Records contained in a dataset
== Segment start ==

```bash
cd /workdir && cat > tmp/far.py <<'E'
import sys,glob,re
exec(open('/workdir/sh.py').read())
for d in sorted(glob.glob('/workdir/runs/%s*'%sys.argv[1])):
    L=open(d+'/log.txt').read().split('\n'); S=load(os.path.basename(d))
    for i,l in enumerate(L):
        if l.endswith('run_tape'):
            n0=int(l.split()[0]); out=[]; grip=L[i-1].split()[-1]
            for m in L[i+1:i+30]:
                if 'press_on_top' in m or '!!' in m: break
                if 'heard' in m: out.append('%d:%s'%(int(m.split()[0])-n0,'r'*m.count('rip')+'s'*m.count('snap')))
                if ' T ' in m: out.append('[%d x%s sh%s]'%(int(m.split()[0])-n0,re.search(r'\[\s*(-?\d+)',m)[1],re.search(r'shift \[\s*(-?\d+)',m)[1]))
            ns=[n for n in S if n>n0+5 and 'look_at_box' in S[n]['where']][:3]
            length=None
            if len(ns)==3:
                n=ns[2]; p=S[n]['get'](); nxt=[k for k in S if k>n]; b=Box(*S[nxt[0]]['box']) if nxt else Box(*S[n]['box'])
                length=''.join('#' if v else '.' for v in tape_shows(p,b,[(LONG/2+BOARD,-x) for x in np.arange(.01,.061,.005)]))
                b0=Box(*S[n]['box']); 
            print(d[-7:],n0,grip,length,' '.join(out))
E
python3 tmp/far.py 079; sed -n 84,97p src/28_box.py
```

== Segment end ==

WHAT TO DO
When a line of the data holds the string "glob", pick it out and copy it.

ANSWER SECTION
import sys,glob,re
for d in sorted(glob.glob('/workdir/runs/%s*'%sys.argv[1])):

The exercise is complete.